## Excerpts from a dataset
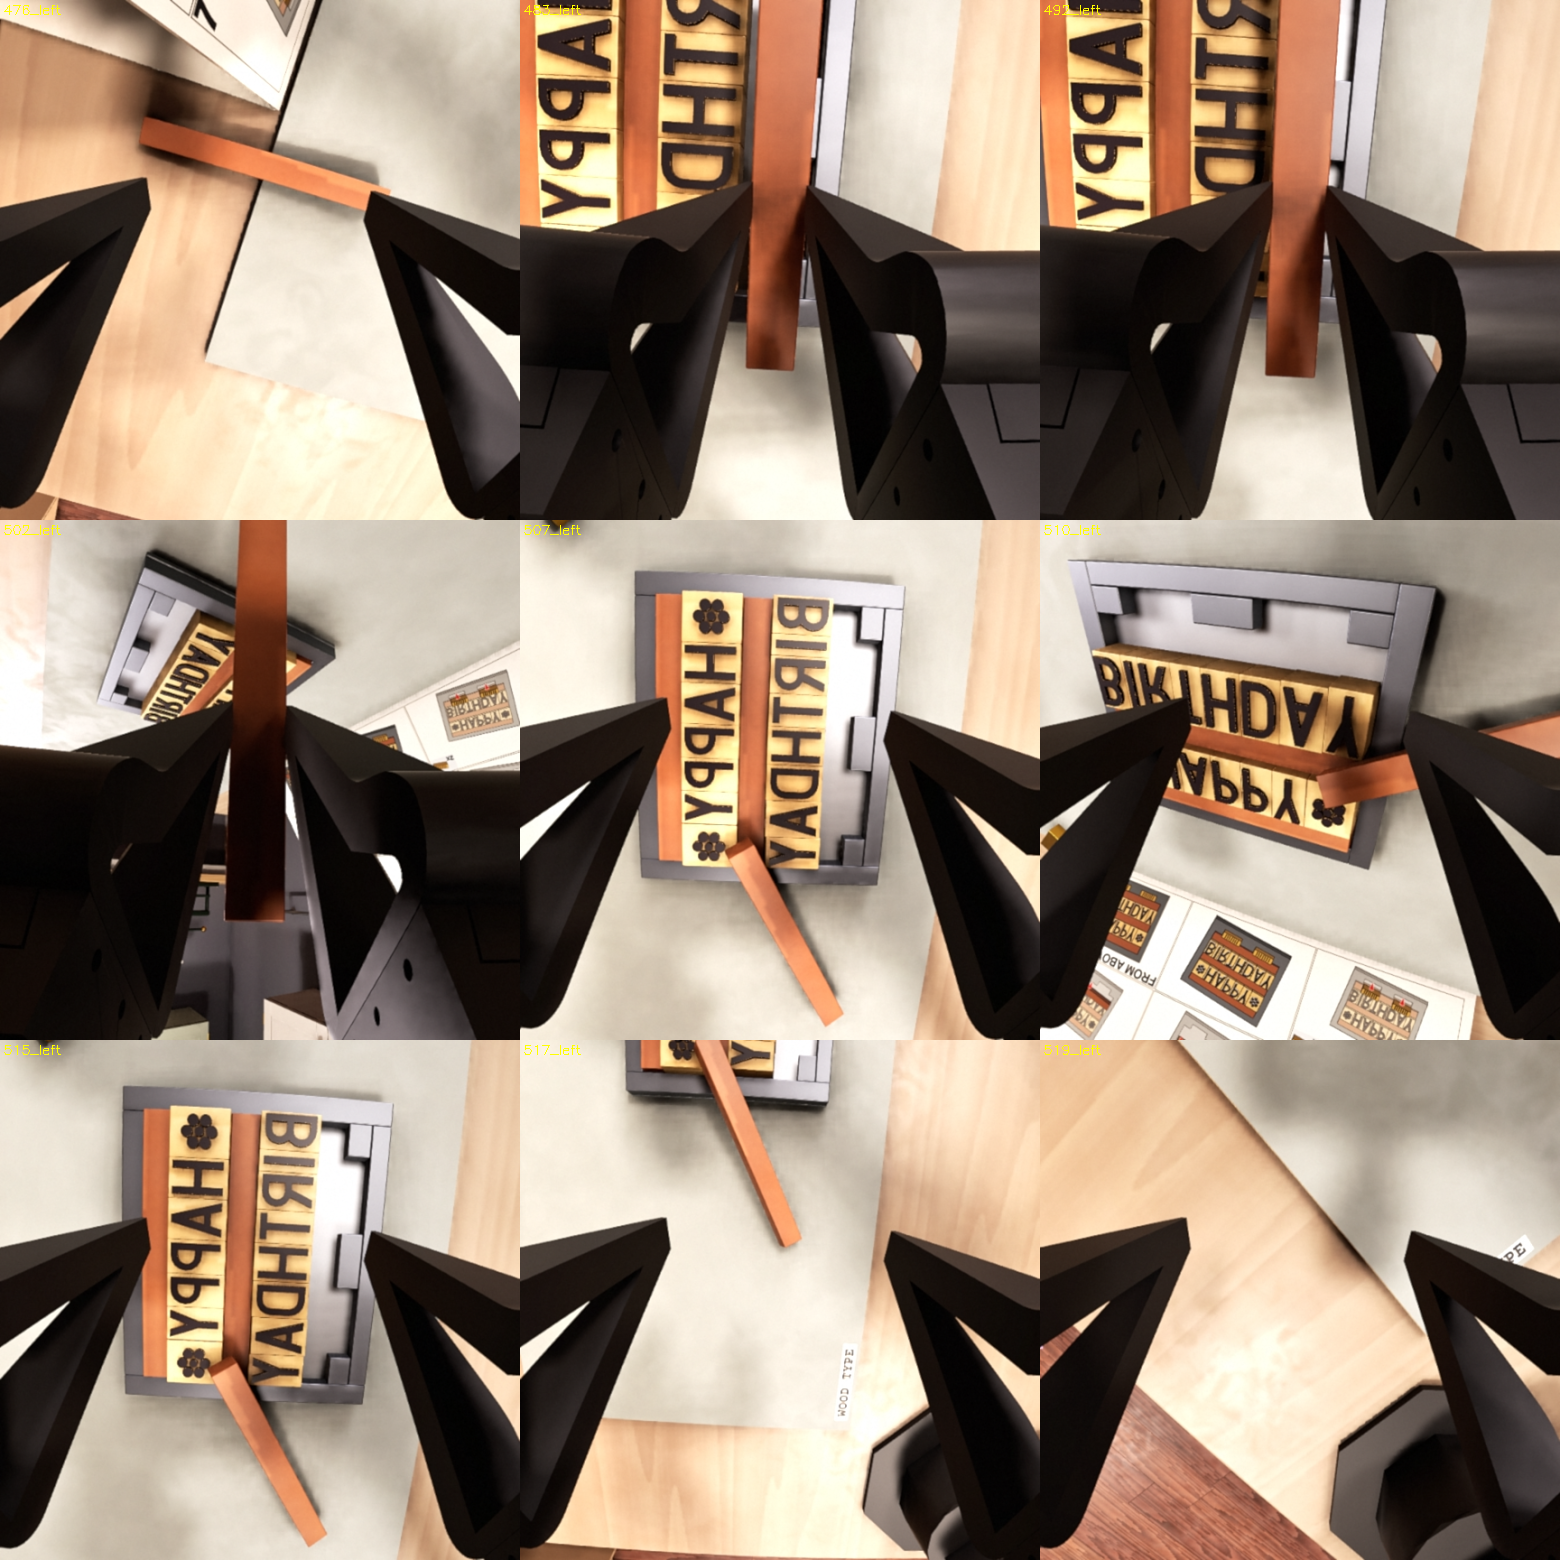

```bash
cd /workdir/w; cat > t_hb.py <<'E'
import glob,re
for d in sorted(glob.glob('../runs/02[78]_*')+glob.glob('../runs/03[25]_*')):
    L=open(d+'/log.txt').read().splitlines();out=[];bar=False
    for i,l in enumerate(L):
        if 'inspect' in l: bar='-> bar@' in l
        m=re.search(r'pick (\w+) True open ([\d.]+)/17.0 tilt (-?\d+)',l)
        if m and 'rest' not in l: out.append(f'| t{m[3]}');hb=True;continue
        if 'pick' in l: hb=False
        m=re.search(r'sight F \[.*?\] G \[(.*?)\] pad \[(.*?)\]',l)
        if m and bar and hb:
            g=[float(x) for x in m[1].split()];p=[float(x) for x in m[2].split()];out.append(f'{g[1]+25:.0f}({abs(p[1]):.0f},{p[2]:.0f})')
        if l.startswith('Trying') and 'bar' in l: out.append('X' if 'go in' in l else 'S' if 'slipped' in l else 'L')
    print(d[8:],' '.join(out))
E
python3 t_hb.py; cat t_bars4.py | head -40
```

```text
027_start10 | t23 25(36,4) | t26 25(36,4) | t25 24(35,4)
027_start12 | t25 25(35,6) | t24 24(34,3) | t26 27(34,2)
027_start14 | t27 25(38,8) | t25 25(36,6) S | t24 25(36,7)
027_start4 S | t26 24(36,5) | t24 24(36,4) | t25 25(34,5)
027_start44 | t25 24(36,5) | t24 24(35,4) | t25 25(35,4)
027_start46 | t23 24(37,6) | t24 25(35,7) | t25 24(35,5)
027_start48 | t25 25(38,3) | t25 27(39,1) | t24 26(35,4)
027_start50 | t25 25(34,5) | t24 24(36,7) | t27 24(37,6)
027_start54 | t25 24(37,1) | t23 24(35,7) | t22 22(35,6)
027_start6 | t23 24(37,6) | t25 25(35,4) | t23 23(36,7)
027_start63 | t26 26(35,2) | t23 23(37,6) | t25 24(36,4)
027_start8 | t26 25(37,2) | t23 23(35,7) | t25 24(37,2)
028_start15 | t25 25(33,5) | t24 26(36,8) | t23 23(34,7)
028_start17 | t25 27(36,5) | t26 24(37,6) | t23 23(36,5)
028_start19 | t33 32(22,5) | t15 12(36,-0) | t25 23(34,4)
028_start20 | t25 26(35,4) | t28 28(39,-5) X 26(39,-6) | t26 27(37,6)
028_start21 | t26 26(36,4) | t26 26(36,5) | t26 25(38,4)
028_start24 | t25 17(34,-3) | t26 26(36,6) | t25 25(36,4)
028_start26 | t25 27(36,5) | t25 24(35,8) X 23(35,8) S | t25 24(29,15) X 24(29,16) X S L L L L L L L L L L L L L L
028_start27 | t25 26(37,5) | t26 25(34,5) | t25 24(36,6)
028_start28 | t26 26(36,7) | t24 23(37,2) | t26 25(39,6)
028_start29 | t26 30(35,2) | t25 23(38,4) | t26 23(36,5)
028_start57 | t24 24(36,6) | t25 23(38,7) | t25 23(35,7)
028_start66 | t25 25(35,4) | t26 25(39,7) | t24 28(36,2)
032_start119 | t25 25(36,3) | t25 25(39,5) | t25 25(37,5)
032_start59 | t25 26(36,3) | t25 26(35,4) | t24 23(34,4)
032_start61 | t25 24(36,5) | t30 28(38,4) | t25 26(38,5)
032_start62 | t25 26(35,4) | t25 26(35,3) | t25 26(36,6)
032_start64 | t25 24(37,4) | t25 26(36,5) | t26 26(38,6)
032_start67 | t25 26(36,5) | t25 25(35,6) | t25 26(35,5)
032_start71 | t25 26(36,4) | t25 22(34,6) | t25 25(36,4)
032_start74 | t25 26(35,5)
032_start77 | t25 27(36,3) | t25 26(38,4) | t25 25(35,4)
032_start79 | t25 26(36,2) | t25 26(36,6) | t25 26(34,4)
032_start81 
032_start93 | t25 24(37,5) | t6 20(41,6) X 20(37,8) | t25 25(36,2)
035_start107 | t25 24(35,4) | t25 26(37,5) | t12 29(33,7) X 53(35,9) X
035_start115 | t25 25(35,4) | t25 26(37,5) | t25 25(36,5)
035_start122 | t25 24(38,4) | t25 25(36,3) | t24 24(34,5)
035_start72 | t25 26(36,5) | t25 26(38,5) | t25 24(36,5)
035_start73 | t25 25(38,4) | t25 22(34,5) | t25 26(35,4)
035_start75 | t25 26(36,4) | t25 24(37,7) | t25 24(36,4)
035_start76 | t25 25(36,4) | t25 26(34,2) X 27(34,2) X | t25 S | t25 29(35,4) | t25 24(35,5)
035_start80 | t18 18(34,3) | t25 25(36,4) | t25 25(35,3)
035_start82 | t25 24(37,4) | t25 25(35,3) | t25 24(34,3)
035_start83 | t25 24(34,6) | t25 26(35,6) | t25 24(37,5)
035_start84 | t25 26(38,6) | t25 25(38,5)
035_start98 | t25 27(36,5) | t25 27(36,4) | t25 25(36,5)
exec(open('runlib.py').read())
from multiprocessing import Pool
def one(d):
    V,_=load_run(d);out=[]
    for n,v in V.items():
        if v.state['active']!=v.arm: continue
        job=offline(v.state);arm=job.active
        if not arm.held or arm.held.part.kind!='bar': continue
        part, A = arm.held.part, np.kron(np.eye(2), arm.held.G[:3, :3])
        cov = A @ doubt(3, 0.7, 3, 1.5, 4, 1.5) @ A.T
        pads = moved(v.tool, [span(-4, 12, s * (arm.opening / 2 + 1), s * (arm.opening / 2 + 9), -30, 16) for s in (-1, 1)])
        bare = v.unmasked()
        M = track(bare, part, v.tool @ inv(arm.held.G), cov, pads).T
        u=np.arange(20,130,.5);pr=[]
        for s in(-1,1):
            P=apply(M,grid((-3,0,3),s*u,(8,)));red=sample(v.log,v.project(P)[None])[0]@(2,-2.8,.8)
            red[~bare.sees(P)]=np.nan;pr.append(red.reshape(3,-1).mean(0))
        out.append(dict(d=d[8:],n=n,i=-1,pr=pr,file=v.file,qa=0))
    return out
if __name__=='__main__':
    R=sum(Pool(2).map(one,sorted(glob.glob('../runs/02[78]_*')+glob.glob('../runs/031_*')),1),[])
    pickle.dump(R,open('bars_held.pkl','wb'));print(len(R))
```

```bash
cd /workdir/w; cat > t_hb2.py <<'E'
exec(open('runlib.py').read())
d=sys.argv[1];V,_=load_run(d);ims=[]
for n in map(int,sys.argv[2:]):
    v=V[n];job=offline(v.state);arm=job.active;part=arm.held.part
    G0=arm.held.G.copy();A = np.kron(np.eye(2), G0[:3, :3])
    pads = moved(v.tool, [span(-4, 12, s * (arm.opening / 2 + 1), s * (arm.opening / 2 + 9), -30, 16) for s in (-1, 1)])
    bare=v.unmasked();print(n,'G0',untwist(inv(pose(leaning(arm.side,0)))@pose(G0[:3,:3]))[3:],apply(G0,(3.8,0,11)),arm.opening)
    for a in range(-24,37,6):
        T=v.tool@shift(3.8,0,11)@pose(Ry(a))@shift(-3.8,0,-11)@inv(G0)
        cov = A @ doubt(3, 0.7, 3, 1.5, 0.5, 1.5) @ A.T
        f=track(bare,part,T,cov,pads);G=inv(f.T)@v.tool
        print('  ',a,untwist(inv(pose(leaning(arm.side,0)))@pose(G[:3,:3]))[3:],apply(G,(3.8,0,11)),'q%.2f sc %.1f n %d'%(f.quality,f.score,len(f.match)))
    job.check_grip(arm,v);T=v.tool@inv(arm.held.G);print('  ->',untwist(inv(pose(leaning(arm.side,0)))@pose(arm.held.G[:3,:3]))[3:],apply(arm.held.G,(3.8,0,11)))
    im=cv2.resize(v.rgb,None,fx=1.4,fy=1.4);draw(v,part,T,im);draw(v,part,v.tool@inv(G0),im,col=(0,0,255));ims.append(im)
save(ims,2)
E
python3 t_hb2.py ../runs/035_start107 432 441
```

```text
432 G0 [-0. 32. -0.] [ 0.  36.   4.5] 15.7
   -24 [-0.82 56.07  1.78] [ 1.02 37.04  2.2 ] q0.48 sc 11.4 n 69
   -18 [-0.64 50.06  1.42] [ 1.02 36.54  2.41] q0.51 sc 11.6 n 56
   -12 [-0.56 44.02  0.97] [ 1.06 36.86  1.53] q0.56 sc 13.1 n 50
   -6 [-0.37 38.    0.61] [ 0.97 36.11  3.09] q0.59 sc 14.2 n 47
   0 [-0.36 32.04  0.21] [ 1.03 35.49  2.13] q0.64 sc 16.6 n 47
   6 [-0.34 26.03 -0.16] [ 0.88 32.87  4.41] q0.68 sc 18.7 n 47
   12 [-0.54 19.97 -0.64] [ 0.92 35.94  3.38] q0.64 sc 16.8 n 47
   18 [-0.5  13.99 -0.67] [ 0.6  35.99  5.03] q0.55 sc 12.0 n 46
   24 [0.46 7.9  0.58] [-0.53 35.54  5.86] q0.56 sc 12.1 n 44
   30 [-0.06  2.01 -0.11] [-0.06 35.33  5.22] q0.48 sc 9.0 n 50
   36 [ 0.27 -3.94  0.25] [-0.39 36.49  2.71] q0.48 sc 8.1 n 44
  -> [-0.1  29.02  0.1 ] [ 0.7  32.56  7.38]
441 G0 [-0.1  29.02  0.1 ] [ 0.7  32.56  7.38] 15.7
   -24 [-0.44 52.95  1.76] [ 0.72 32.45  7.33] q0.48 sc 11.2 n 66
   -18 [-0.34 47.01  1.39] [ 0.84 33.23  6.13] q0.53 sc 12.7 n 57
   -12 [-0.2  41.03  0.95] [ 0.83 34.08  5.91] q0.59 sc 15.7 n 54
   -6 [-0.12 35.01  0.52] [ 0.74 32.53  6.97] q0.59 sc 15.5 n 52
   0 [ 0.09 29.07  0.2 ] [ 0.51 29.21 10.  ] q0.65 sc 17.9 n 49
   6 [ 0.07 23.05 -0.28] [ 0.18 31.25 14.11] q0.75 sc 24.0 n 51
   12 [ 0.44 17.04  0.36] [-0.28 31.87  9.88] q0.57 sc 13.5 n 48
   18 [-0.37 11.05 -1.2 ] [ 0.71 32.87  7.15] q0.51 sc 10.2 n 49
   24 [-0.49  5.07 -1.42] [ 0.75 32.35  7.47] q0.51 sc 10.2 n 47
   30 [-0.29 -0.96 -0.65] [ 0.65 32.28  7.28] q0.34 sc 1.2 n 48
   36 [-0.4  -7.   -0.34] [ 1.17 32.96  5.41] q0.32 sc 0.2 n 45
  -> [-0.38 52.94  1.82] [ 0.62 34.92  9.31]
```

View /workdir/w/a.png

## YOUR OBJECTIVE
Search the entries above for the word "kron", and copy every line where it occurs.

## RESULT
        part, A = arm.held.part, np.kron(np.eye(2), arm.held.G[:3, :3])
    G0=arm.held.G.copy();A = np.kron(np.eye(2), G0[:3, :3])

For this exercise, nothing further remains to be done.